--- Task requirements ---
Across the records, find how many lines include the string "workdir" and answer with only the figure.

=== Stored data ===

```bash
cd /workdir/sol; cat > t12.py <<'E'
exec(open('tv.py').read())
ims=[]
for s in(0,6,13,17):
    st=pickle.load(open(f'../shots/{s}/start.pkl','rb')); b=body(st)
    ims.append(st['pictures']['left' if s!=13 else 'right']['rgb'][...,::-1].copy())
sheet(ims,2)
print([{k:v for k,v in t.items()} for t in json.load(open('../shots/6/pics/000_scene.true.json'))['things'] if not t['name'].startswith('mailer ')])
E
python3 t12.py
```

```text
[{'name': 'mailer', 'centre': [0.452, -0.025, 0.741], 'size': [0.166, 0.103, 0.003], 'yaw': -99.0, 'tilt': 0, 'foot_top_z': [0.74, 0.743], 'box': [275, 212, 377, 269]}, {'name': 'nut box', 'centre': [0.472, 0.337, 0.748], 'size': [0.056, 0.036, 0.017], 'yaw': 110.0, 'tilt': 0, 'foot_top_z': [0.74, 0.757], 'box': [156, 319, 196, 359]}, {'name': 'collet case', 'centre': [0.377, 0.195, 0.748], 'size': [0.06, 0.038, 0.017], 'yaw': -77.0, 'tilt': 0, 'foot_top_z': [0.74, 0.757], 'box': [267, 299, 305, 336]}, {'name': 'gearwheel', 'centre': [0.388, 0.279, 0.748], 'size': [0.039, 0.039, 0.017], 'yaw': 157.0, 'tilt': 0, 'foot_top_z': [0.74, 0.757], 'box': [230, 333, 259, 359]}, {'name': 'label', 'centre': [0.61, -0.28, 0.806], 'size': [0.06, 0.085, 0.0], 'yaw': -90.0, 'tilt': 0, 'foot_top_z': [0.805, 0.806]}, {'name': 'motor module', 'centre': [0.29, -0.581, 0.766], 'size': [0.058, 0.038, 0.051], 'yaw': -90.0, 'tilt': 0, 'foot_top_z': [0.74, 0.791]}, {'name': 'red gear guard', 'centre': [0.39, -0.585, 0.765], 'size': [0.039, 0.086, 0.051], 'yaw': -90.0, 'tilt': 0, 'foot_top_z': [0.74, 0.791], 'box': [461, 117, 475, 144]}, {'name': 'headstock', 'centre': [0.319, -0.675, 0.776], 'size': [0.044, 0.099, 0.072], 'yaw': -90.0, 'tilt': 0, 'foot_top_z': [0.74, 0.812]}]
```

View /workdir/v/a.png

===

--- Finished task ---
2